Here we have used CBOP to image breast tissue, a heterogeneous tissue which displays nonlinear mechanical properties. Due to this nonlinearity, the different local strain experienced by the sample during CBOP will have a strong effect on the apparent stiffness of the individual tissue constituents, potentially reducing the contrast between soft adipose tissue and stiff tumour. One solution proposed for use in OCE synthesizes a map of stiffness by reassembling A-scans taken from a series of OCE images under increasing load, such that the stress in the layer is uniform over the entire B-scan68. Implementation of this type of standardisation in CBOP, however, may prove challenging as CBOP is only able to visualise the strain in the layer rather than the strain in the sample. As CBOP is a qualitative technique, the absolute value of elasticity is less relevant, provided that regions of high stress reliably identifies tumour. Whilst there is scope to explore this further, a previous study using OCT-based optical palpation on 34 freshly excised human breast tissue samples indicates that the effect of nonlinearity is not large enough to obscure the ability to localise tumour40.

The drawback of CBOP is that it can only generate 2-D optical palpograms, which are qualitative measurements of tissue mechanical properties. In clinical applications, such as tumour margin assessment, detailed knowledge of not only the stress, but also elasticity, which is a quantitative measurement of the mechanical properties of tissue, will likely be required to remove subjectivity and variability between measurements. In addition, the information of the depth of certain features is critical in guiding clinicians to suspicious regions of tissue. To provide 3-D quantitative measurements of mechanical properties, inverse methods can be used, as has been proposed in tactile imaging applications69,70,71, to generate 3-D elastography with higher resolution and accuracy.
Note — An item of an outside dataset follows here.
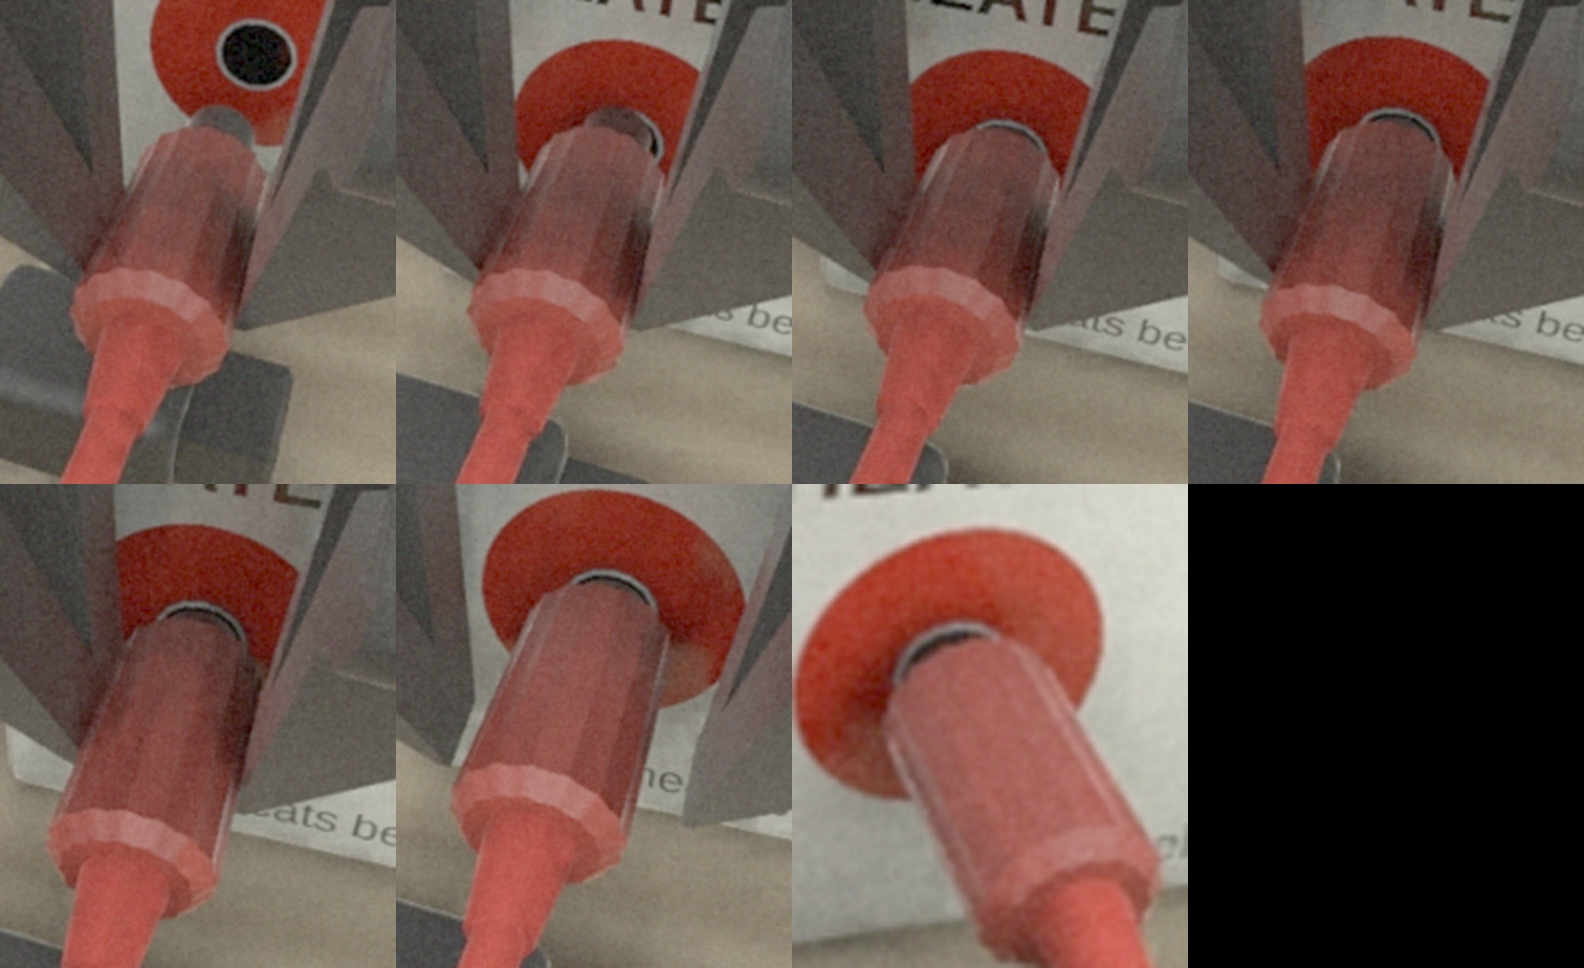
To date, optical palpation has been developed primarily for clinical applications, typically suited to advanced healthcare systems, owing to the high cost of OCT. A benefit of CBOP is that it offers a cost-effective implementation of optical palpation, which can broaden the applications of optical palpation, particularly in remote and low-resource settings. For example, CBOP may aid in assessment of the cavity wall following a wide local excision in breast cancer surgery, where other intraoperative techniques would prove too costly for low-resource healthcare72,73. In addition, CBOP may be suitable for remote applications beyond medicine, such as agriculture, where the bulk stiffness of plant leaves is an indicator of plant health74.

In this proof-of-principle study, CBOP was performed using a benchtop design, with a high-resolution CMOS camera to ensure high quality optical palpograms. In future work, this technique can be implemented using more cost-effective CCD/CMOS cameras. As CBOP consists of only a digital camera and the accompanying layers, it can be readily incorporated in a smartphone, with a broad range of potential applications, e.g. the detection of malignant skin lesions75,76. While there is already a great deal of research into the use of smartphones in diagnostic applications, augmenting these techniques with elastography holds potential for increasing diagnostic accuracy. In addition, the benchtop scanning system is restricted to ex vivo studies, whilst development of a small form-factor probe would permit scanning of in vivo tissue intraoperatively, e.g. the assessment and localisation of hepatic tumours, which present as stiff lesions, during liver surgery65. Furthermore, the use of a digital camera allows for the design of a wireless probe, which is preferable in a robust clinical setting due to the dexterity and freedom of motion it offers.

Conclusion

In this paper, we have presented CBOP, a cost-effective optical elastography platform capable of mapping stress at the tissue surface. CBOP has demonstrated a resolution of 290 µm and a CNR of 35.2, similar to values obtained with OCT-based optical palpation. In addition, we have demonstrated that CBOP can detect the mechanical contrast between invasive tumour and benign tissue in excised human breast specimens. This technique can be readily developed into a small form factor handheld probe due to the use of a simple digital camera, enhancing the potential for clinical translation.